Worldwide professional services firm FDM Group has been announced as the latest official partner for the 2018 UK Employee Experience Awards, which will take place this spring.

Hosted by Awards International in London’s Park Plaza Hotel on May 17, the daytime gala event will celebrate and reward exceptional organisations and individuals at the forefront of promoting and inspiring Employee Experience (EX) across the UK.

FDM Group is the latest business to join the awards as official partners, alongside Benefex, Cranfield School of Management, Customer Experience Magazine, and event sponsors Barnardo’s.

The cutting-edge company enjoys hugely successful relationships with global clients, and has UK offices in London, Leeds, Brighton, and Glasgow while their international outposts include New York, Hong Kong, and Singapore.

Andy Brown is FDM Group’s Chief Commercial Officer, and he said the company is “delighted” to have joined the 2018 Employee Experience Awards at a time when the concept of EX is becoming ever-more crucial to the running a business.

“Understanding how we create strong, positive emotional connections with our employees so they are motivated and inspired is crucial for the benefit of their wellbeing and that of the overall organisation and this is where Employee Experience plays a part,” he said.

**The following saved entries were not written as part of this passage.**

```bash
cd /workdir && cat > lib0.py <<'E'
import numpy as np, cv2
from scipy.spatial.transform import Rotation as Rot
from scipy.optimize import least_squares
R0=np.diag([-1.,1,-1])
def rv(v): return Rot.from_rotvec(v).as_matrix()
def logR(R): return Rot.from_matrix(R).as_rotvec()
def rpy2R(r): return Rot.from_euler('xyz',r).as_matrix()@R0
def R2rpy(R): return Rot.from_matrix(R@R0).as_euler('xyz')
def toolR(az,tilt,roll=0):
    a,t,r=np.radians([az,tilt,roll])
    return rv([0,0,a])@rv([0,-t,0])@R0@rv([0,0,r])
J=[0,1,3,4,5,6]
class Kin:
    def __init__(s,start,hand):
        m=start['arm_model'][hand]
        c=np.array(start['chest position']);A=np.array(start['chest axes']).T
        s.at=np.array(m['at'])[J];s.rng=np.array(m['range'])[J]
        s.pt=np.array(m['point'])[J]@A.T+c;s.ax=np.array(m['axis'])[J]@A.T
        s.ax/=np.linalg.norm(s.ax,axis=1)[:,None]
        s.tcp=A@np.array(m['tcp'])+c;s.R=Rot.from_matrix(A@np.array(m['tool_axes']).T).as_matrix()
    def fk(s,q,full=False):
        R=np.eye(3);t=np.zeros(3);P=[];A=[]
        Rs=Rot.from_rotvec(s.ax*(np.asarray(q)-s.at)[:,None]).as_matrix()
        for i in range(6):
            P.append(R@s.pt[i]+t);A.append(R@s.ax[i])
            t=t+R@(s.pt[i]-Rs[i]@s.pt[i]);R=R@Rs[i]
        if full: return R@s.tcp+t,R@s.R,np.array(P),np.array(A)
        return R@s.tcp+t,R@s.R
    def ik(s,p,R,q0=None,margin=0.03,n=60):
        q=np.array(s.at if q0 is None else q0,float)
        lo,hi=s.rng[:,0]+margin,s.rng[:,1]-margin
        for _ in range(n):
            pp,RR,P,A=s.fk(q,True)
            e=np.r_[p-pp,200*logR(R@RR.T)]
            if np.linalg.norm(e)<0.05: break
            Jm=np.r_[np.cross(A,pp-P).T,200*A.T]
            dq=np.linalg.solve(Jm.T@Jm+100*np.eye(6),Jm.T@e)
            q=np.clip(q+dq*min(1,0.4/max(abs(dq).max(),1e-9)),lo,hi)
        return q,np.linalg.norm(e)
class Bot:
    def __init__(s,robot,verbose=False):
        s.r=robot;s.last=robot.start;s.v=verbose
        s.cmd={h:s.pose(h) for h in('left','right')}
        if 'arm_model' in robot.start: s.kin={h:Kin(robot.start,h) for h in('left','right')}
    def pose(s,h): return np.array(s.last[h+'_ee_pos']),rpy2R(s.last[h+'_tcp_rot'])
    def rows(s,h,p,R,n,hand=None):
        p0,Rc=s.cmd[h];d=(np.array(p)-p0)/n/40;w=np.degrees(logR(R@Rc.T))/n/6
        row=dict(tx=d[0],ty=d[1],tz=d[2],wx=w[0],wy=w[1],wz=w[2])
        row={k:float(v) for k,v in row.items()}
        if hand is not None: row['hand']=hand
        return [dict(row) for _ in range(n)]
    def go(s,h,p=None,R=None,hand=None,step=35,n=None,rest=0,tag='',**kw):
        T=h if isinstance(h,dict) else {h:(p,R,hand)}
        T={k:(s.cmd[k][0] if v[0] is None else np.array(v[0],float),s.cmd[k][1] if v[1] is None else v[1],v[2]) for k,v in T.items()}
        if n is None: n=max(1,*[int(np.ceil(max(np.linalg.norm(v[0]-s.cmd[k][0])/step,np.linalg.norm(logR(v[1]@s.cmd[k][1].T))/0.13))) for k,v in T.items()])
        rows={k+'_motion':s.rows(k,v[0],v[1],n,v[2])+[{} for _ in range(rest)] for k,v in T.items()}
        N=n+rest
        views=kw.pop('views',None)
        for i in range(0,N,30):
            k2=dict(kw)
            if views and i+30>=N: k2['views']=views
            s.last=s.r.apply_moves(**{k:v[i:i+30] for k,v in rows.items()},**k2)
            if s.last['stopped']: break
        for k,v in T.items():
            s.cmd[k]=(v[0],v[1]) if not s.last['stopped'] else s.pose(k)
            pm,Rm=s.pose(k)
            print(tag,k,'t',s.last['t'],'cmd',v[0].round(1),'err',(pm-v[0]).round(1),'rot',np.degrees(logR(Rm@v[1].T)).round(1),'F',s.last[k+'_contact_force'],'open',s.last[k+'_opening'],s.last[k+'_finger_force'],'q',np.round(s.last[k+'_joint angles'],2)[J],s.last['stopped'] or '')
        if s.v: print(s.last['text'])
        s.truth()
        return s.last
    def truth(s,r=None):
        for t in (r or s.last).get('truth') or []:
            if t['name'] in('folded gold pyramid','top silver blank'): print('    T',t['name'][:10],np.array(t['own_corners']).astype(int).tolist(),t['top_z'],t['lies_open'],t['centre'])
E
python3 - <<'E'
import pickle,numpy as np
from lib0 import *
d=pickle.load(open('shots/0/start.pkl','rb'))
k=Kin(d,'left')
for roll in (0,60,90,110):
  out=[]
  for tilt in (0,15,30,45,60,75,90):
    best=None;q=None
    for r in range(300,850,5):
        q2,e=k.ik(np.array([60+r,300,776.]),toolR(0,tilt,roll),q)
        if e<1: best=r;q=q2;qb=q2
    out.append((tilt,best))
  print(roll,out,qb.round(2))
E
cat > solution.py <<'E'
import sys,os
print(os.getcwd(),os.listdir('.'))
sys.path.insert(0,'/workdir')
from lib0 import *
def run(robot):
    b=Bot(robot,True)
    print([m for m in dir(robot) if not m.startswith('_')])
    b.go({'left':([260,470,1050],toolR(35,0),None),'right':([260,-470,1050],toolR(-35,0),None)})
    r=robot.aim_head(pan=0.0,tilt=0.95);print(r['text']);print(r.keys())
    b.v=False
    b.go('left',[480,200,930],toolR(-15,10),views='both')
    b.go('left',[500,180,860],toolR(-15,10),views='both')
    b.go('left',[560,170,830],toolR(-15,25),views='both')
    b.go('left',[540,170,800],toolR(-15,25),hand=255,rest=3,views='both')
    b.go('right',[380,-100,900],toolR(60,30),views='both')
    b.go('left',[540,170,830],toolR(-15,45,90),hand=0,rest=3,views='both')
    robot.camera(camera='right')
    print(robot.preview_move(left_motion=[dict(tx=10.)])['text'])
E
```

“These awards provide an opportunity for us all to share best practice in employee experience and encourage others to do the best they can for their people”

Neil Skehel, the CEO of Awards International, said:

“It is a pleasure to have a partnership with an internationally recognised firm like FDM Group. Their influence and involvement with the 2018 awards will help us reach our goal of making this year’s event the most successful to date.”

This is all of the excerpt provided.